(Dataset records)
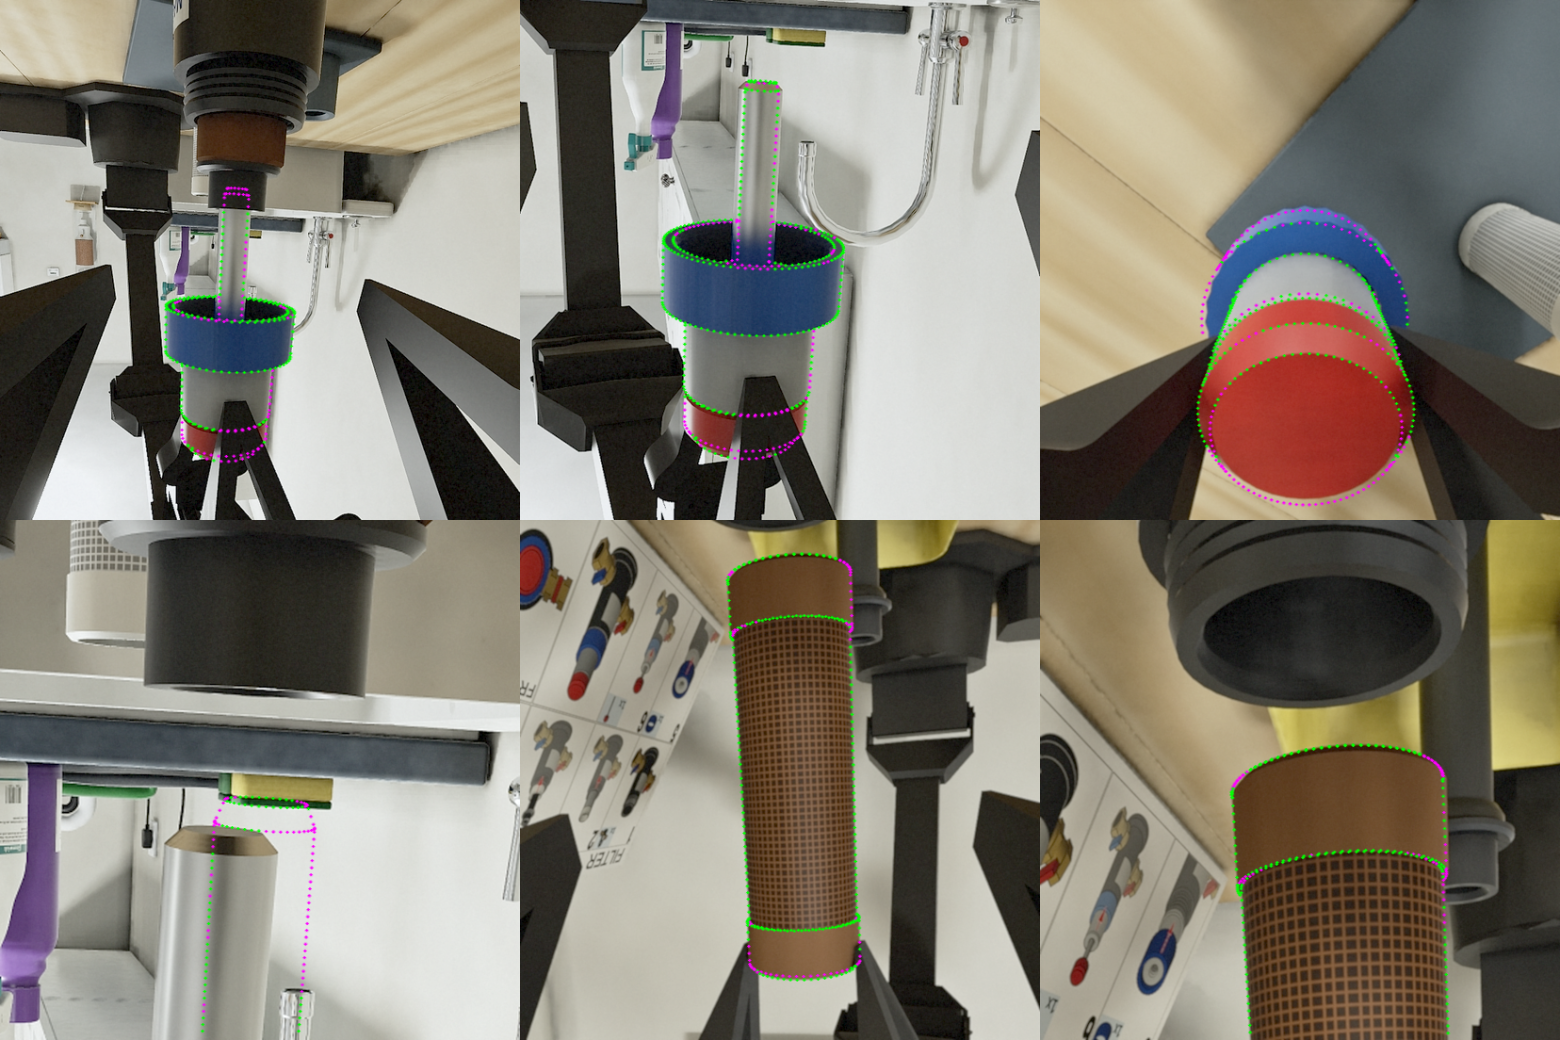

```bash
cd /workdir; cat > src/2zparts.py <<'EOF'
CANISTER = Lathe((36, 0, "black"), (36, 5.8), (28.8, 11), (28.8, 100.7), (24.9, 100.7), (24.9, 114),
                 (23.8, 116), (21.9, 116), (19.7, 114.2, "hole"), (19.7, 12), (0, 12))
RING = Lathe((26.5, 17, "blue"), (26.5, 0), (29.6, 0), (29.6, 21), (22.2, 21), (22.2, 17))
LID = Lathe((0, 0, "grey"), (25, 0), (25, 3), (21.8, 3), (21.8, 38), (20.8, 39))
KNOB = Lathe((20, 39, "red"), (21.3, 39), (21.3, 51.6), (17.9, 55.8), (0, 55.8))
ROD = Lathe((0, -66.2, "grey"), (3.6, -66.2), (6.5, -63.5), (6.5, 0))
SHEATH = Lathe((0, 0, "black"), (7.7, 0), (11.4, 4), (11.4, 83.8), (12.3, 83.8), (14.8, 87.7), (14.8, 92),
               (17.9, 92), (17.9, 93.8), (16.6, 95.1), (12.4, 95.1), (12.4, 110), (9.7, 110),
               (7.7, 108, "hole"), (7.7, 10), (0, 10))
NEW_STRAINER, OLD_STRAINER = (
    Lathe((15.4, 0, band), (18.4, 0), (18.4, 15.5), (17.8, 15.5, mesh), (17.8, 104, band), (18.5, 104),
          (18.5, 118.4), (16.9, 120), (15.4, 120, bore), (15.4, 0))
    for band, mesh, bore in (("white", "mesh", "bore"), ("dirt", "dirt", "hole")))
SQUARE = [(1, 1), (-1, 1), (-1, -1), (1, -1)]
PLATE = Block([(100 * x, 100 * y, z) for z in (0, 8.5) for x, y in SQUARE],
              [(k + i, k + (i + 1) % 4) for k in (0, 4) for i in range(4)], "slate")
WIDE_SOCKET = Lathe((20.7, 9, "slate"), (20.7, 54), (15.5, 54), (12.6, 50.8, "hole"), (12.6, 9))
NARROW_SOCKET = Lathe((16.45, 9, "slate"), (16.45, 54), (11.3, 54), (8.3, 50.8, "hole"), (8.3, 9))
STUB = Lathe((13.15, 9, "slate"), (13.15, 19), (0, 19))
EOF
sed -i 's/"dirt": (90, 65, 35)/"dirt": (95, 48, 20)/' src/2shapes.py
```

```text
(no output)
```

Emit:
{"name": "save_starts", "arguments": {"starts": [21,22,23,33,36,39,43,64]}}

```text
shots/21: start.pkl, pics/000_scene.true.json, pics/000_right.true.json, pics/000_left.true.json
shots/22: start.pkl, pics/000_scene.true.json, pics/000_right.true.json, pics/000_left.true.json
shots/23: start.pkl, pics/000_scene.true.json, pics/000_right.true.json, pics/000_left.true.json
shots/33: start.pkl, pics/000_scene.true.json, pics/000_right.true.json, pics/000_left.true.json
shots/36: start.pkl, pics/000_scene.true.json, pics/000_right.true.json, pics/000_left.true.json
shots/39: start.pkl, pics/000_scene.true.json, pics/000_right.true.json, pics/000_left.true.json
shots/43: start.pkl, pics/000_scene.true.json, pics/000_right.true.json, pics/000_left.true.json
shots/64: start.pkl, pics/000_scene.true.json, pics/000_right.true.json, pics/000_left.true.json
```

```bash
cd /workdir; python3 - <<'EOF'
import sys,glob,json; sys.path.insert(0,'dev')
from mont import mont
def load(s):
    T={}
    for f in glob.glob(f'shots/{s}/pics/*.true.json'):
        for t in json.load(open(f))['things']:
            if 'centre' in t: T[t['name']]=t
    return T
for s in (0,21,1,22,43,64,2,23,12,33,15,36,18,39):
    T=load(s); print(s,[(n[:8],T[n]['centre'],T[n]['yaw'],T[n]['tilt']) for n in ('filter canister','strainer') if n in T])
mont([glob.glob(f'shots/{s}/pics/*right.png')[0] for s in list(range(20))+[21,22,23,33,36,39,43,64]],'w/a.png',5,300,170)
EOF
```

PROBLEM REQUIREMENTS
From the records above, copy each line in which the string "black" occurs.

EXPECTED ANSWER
CANISTER = Lathe((36, 0, "black"), (36, 5.8), (28.8, 11), (28.8, 100.7), (24.9, 100.7), (24.9, 114),
SHEATH = Lathe((0, 0, "black"), (7.7, 0), (11.4, 4), (11.4, 83.8), (12.3, 83.8), (14.8, 87.7), (14.8, 92),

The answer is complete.